De gigantesques incendies ravagent la forêt boréale en Alberta, dans l’ouest canadien. La hausse des températures a rendu la saison des feux plus précoce.

Montréal (Canada), correspondance

Depuis le début de l’année, les feux qui ravagent l’Alberta, dont près d’un tiers sont encore non maîtrisés, ont brûlé plus de 350 000 hectares. « La saison sans feu est de plus en plus courte, là, c’est du jamais vu. Ils finissent à la fin de l’automne et commencent très tôt au printemps ! », s’étonne Oliver Sonnentag, professeur de géographie à l’Université de Montréal et expert de la phénologie des forêts.

La zone boréale, anneau enrobant l’hémisphère nord à partir du sud du cercle arctique, recouvre un tiers des zones boisées de la planète. Les forêts qui peuplent sa partie canadienne s’étendent sur près de 3 millions de kilomètres carrés, du Yukon jusqu’à Terre-Neuve-et-Labrador. Elles rassemblent loups, orignaux, ours, castors et la moitié des espèces d’oiseaux du pays. Une paisible étendue ravagée par les flammes.
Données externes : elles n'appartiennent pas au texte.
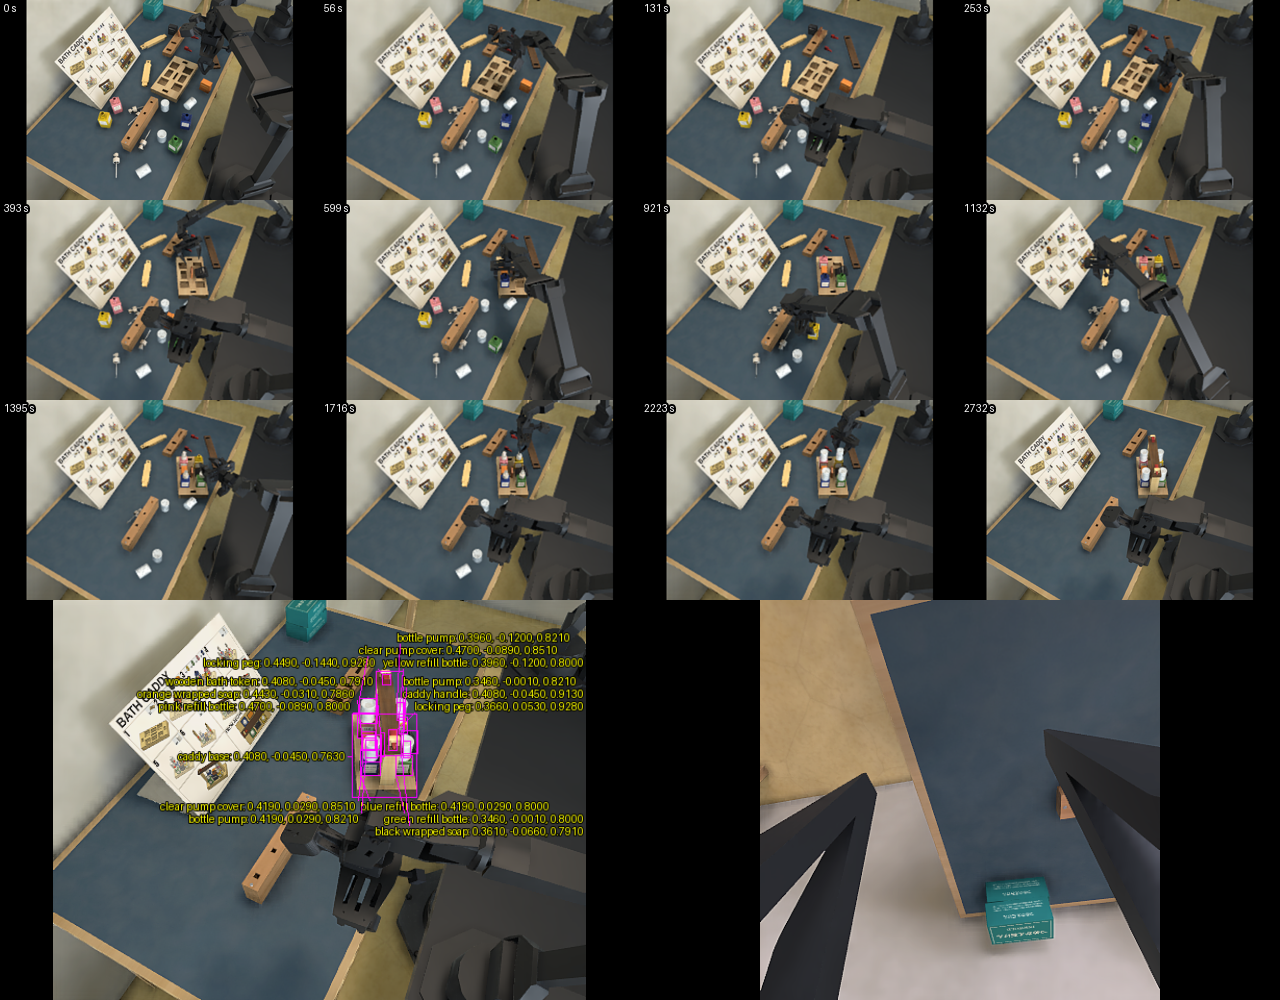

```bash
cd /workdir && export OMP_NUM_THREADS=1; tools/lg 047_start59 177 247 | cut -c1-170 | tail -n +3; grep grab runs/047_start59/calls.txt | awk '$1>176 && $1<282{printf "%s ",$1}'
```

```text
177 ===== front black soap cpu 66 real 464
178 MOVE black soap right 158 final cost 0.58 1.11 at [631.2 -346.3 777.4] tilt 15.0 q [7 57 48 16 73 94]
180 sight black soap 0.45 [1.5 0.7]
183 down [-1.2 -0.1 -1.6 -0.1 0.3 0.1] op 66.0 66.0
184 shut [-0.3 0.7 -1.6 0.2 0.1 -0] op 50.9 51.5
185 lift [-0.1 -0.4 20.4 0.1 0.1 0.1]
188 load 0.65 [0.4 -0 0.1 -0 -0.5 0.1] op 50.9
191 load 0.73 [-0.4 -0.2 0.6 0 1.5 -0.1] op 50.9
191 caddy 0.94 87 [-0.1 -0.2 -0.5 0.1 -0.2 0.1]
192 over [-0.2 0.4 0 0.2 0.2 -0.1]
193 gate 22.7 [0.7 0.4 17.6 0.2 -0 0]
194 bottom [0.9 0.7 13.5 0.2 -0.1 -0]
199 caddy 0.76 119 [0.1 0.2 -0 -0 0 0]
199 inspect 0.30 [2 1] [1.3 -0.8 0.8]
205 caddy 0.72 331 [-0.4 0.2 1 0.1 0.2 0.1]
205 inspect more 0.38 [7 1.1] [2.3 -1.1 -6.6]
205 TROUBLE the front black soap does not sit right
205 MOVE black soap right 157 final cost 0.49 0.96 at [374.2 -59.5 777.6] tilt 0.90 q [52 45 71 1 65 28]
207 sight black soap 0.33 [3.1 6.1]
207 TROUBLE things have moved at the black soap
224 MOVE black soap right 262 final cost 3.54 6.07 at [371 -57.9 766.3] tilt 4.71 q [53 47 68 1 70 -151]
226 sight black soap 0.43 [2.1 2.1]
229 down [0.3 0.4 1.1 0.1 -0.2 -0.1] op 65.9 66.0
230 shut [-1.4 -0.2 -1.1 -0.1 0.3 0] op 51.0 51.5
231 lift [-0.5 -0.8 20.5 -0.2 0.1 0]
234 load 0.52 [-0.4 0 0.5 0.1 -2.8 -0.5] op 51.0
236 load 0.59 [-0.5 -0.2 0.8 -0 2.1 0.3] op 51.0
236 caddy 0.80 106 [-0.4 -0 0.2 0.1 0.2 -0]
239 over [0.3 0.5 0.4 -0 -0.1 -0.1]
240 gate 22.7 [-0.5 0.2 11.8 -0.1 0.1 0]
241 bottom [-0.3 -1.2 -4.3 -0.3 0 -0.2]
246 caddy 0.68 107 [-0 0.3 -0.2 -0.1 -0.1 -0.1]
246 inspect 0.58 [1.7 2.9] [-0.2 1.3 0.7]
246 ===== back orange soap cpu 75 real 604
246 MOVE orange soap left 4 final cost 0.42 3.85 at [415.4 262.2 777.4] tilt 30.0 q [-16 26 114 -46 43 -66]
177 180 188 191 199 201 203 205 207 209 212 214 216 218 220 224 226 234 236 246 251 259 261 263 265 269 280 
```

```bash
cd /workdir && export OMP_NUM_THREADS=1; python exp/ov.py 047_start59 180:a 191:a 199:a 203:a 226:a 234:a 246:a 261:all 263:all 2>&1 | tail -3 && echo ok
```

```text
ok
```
Près de 30 000 personnes, dont 5 000 membres des communautés autochtones, sont sommées de quitter leur logis.

Pour Christian Messier, membre de la Chaire du Canada sur la résilience des forêts face aux changements globaux, la forêt boréale encaisse difficilement le choc du mercure qui grimpe. « Les feux en Alberta, c’est naturel, certes. Et la forêt boréale a un cycle court — 100 à 200 ans —, les incendies sont donc fréquents. Mais on voit un schéma s’installer ces dernières années : moins de neige, un printemps hâtif, plus chaud. Tout est plus sec et donc propice à ce que les forêts s’enflamment davantage, ce qui arrive de plus en plus au printemps. »

Si dans les forêts boréales — du nom de Borée, le dieu grec du vent du nord — le feu est fréquent, c’est en raison des arbres qui les peuplent, principalement des conifères, et du manque de pluie. « Les arbres ont développé des résines pour lutter contre les insectes… mais les résineux brûlent très facilement. Et l’Alberta est particulièrement sec : la précipitation moyenne est faible, entre 4 et 600 millimètres d’eau par an. Au Québec, on dépasse les 1 000. »

À cela s’ajoutent les épidémies d’insectes. « Quand le sol des arbres manque d’eau, les espèces ferment leurs stomates, — les pores à la surface des feuilles, qui permettent les échanges de gaz entre la plante et l’air — ainsi, elles évitent de transpirer, mais cela empêche la photosynthèse. Ce qui fait que l’arbre a moins d’énergie pour résister aux insectes et meurt plus facilement. »

Augmenter la population de feuillus, qui brûlent moins

Lorsque la forêt boréale prend feu, c’est toute la terre qui s’étouffe. Car elle relâche, par unité brûlée, 10 à 20 fois plus de CO2 que les autres écosystèmes, et elle en émet davantage que par le passé.

Une étude publiée dans la revue Science a montré qu’en 2021, les émissions de CO2 dues à des feux boréaux ont atteint un nouveau sommet. En temps normal, elles représentent 10 % de la totalité des émissions causées par des incendies. Mais en 2021, c’était près du quart.

Pour Christian Messier, si l’on veut aider les forêts boréales à combattre les effets du réchauffement, il faut les diversifier. « Les feuillus brûlent moins, alors que les épinettes, elles, prennent feu vite. Une solution, c’est donc d’augmenter la quantité de feuillus. Ça va prendre beaucoup de temps, mais on peut commencer ! Il faut multiplier les espèces. »

« Tout ce qui pourra pousser, ce sont des graminées »

Avec le réchauffement climatique, les scientifiques anticipent une remontée de la forêt boréale vers le nord, grignotée par la forêt tempérée. « D’ici cent ans, la partie septentrionale va disparaître. Cela va devenir trop chaud, trop sec. Tout ce qui pourra pousser, ce sont des graminées », explique Christian Messier.

La pluie qui tombe depuis lundi 8 mai en Alberta a fait du bien aux pompiers qui tentent de circonscrire les feux. Ils ont pu travailler dans des zones de haute intensité, où les flammes étaient, au départ, trop fortes. Mais le répit risque d’être bref. D’après Ressources naturelles Canada, l’Alberta fera face à un risque d’incendie extrême ce week-end, avec des températures flirtant avec les 30 °C.